Ia juga menyoroti rencana pengurangan jumlah PPPK, misalnya dari 12.000 menjadi 3.000 pegawai, yang dinilai perlu disertai mekanisme dan kriteria jelas dalam menentukan siapa yang dipertahankan atau diberhentikan. Hal ini berkaitan dengan prinsip tata kelola pemerintahan yang baik, seperti rule of law, transparansi, dan akuntabilitas.
Selain itu, ia menegaskan adanya batas alokasi belanja pegawai maksimal 30 persen dari APBD. Jika batas tersebut dilampaui, menurutnya anggaran sektor lain seperti pendidikan, kesehatan, pekerjaan umum, hingga pertanian berpotensi terpangkas. Kondisi ini dinilai dapat berdampak pada kepentingan masyarakat luas.
2. Pemberhentian PPPK berpotensi menimbulkan dampak luas di berbagai sektor

Subarsono memperingatkan, rencana pemberhentian PPPK berpotensi menimbulkan dampak luas di berbagai sektor. “Kalau 9.000 PPPK benar-benar diberhentikan maka akan menimbulkan dampak sosial, ekonomi, politik, dan hukum,” ujarnya.
Ia menjelaskan, dari sisi sosial kondisi tersebut dapat meningkatkan pengangguran yang berpotensi memicu kriminalitas. Secara ekonomi, penurunan daya beli masyarakat bisa terjadi dan berdampak pada perlambatan pertumbuhan daerah. Sementara dari sisi politik, pengangguran dinilai berpotensi dimanfaatkan oleh aktor tertentu sehingga mengganggu ketertiban. Adapun dari aspek hukum, PPPK yang diberhentikan sebelum masa kontrak berakhir dapat menempuh jalur hukum melalui Pengadilan Tata Usaha Negara (PTUN).

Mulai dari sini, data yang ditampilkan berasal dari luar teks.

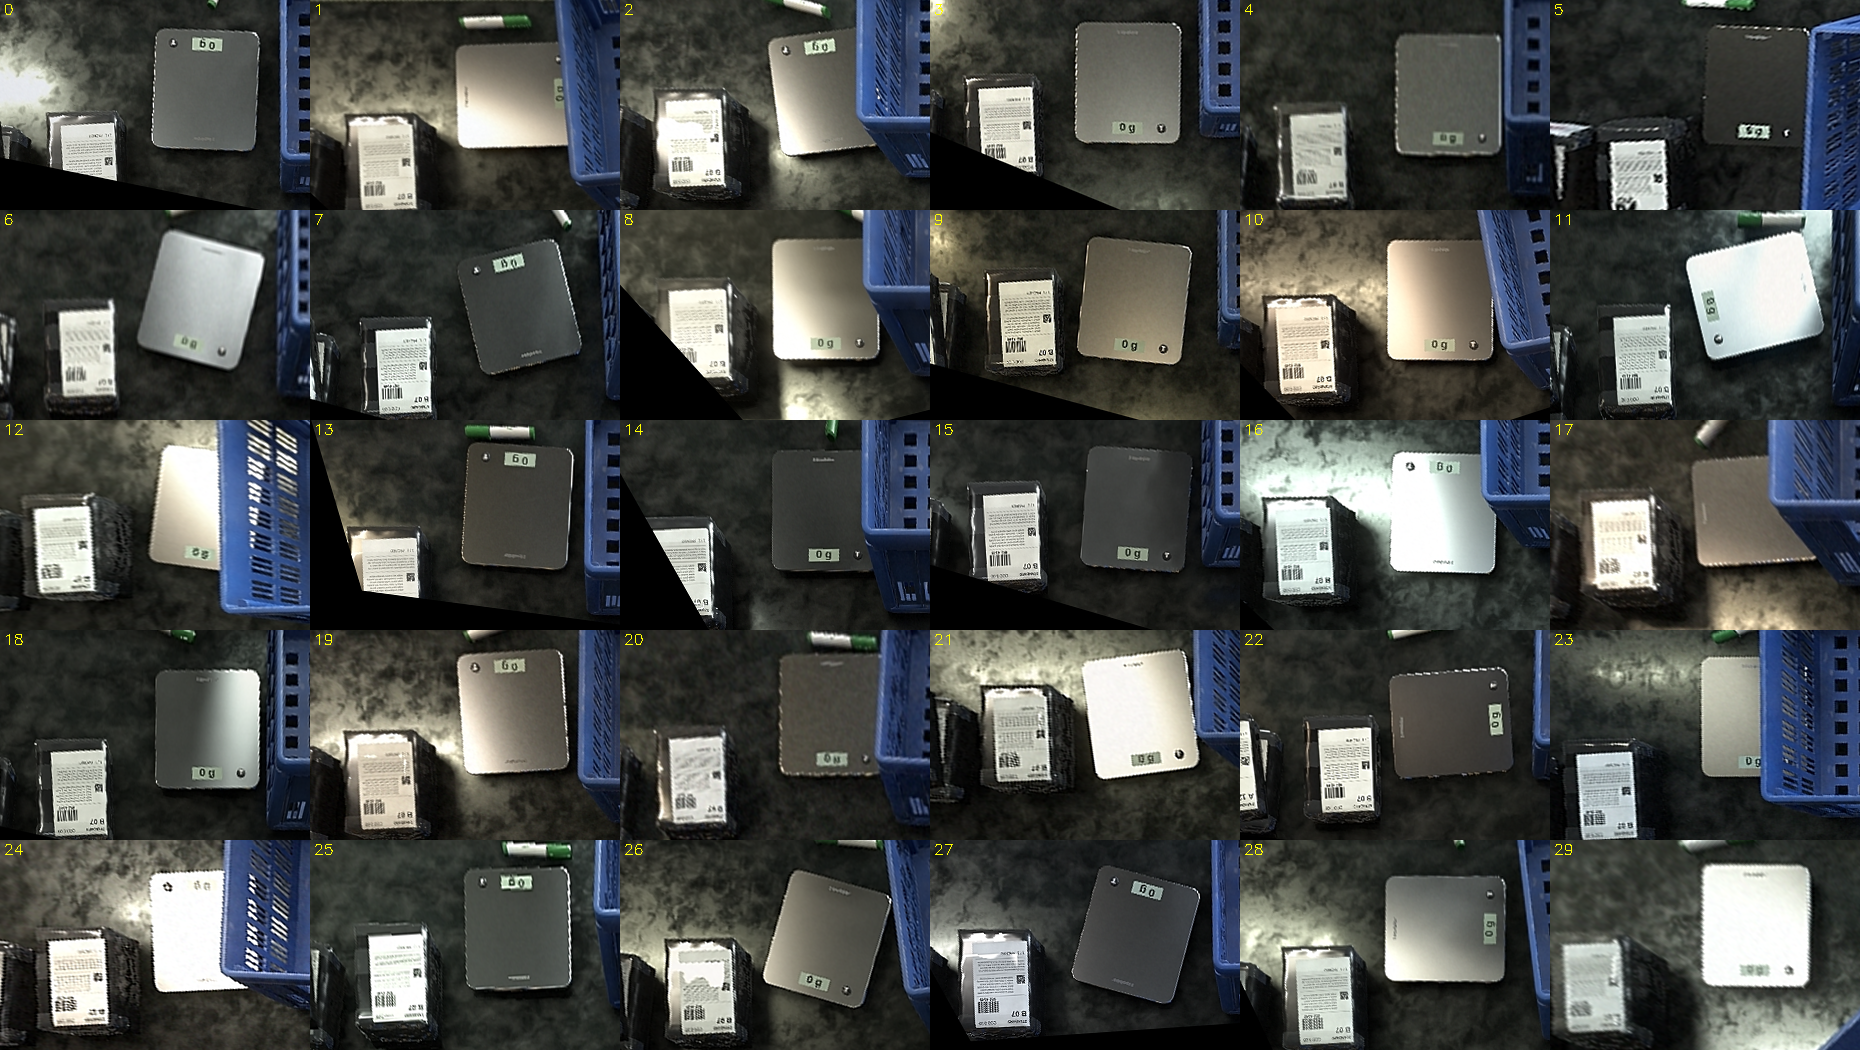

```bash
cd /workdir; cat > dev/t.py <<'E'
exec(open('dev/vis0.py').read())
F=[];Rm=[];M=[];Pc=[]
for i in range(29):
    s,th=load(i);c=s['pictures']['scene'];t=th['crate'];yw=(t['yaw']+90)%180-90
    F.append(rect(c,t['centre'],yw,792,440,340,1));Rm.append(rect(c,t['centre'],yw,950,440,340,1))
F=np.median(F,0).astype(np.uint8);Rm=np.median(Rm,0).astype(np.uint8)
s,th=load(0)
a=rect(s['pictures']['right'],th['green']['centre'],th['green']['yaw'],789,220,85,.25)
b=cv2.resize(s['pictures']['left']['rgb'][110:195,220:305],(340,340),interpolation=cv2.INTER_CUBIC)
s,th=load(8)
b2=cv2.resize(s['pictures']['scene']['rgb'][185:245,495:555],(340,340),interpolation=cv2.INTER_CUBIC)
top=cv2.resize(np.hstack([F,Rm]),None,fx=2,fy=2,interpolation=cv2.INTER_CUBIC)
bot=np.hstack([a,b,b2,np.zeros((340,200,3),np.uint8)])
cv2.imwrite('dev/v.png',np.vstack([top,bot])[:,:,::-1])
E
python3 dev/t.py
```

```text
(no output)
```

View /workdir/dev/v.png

Untuk mengurangi dampak tersebut, ia menyarankan pemerintah daerah membuka ruang dialog dengan para pegawai terdampak. Selain itu, ia juga mengusulkan adanya bentuk apresiasi seperti pemberian tali kasih dan sertifikat sebagai penghargaan atas pengabdian selama menjadi PPPK.
3. Nilai Pusat takkan alokasikan dana untuk PPPK daerah
Subarsono memprediksi pemerintah pusat tidak akan mengalokasikan dana untuk honor PPPK di daerah. Ia menilai kondisi fiskal pusat tengah tertekan karena efisiensi anggaran dan kebutuhan pembiayaan berbagai program prioritas. Selain itu, pemberian bantuan hanya kepada daerah tertentu dinilai berpotensi menimbulkan ketidakadilan. “Karena tidak memiliki kriteria yang jelas dan adil, berpotensi menimbulkan riuh atau dinamika politik yang tidak menguntungkan bagi pemerintah pusat,” pungkasnya.
Ia juga melihat persoalan ini sebagai gambaran masalah struktural dalam relasi pemerintah pusat dan daerah. Menurutnya, kasus PPPK di NTT, Sulawesi Barat, dan Bangka Belitung dapat menjadi momentum untuk mengevaluasi kebijakan makro pemerintahan daerah. Ia menjelaskan, berdasarkan UU Nomor 32 Tahun 2004 tentang Pemerintahan Daerah, pemerintah pusat hanya menangani enam urusan, yakni politik luar negeri, pertahanan, keamanan, yustisi, moneter dan fiskal nasional, serta agama, sementara urusan lainnya diserahkan ke daerah.
Di sisi lain, kemampuan keuangan daerah yang bersumber dari Pendapatan Asli Daerah (PAD) kerap terbatas sehingga menghambat pembangunan di berbagai sektor. Karena itu, Subarsono mendorong penerapan desentralisasi asimetris dalam pengelolaan pemerintahan daerah, dengan penyesuaian jumlah dan jenis kewenangan berdasarkan kapasitas fiskal masing-masing daerah. Daerah dengan kemampuan keuangan tinggi dapat diberi tanggung jawab lebih besar dibandingkan daerah dengan kapasitas rendah. “Untuk itu perlu dibuat riset atau kajian akademik lebih dulu untuk memetakan derajat kemampuan keuangan daerah,” pungkasnya.